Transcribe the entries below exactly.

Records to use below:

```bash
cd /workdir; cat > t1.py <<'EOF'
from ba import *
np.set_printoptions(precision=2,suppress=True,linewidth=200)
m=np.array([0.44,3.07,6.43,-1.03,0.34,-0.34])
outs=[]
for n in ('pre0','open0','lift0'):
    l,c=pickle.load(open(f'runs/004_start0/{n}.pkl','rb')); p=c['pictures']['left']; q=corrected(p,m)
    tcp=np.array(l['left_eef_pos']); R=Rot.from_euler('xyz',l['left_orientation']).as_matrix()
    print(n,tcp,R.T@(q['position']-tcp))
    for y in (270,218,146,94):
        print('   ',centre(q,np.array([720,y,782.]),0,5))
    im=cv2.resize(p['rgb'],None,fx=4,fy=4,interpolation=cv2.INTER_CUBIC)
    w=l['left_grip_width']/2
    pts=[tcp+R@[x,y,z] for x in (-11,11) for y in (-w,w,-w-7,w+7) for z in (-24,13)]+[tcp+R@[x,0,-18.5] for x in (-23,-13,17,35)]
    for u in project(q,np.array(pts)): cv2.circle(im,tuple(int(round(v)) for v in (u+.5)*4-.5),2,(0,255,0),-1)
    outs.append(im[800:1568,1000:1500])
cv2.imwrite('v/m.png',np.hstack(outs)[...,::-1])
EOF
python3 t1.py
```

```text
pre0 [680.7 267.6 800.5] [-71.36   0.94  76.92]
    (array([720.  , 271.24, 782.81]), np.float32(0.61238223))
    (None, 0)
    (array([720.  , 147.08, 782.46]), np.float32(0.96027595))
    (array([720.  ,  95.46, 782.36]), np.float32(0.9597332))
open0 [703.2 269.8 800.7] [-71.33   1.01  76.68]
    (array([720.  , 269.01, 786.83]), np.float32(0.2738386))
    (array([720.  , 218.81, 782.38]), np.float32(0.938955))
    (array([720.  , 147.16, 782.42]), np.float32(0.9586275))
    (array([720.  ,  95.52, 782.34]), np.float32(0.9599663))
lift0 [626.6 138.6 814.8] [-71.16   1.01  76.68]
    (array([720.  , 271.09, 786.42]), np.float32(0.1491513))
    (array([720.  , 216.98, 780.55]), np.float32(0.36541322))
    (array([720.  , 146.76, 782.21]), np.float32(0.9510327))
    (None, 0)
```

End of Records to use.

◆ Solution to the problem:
```bash
cd /workdir; cat > t1.py <<'EOF'
from ba import *
np.set_printoptions(precision=2,suppress=True,linewidth=200)
m=np.array([0.44,3.07,6.43,-1.03,0.34,-0.34])
outs=[]
for n in ('pre0','open0','lift0'):
    l,c=pickle.load(open(f'runs/004_start0/{n}.pkl','rb')); p=c['pictures']['left']; q=corrected(p,m)
    tcp=np.array(l['left_eef_pos']); R=Rot.from_euler('xyz',l['left_orientation']).as_matrix()
    print(n,tcp,R.T@(q['position']-tcp))
    for y in (270,218,146,94):
        print('   ',centre(q,np.array([720,y,782.]),0,5))
    im=cv2.resize(p['rgb'],None,fx=4,fy=4,interpolation=cv2.INTER_CUBIC)
    w=l['left_grip_width']/2
    pts=[tcp+R@[x,y,z] for x in (-11,11) for y in (-w,w,-w-7,w+7) for z in (-24,13)]+[tcp+R@[x,0,-18.5] for x in (-23,-13,17,35)]
    for u in project(q,np.array(pts)): cv2.circle(im,tuple(int(round(v)) for v in (u+.5)*4-.5),2,(0,255,0),-1)
    outs.append(im[800:1568,1000:1500])
cv2.imwrite('v/m.png',np.hstack(outs)[...,::-1])
EOF
python3 t1.py
```

```text
pre0 [680.7 267.6 800.5] [-71.36   0.94  76.92]
    (array([720.  , 271.24, 782.81]), np.float32(0.61238223))
    (None, 0)
    (array([720.  , 147.08, 782.46]), np.float32(0.96027595))
    (array([720.  ,  95.46, 782.36]), np.float32(0.9597332))
open0 [703.2 269.8 800.7] [-71.33   1.01  76.68]
    (array([720.  , 269.01, 786.83]), np.float32(0.2738386))
    (array([720.  , 218.81, 782.38]), np.float32(0.938955))
    (array([720.  , 147.16, 782.42]), np.float32(0.9586275))
    (array([720.  ,  95.52, 782.34]), np.float32(0.9599663))
lift0 [626.6 138.6 814.8] [-71.16   1.01  76.68]
    (array([720.  , 271.09, 786.42]), np.float32(0.1491513))
    (array([720.  , 216.98, 780.55]), np.float32(0.36541322))
    (array([720.  , 146.76, 782.21]), np.float32(0.9510327))
    (None, 0)
```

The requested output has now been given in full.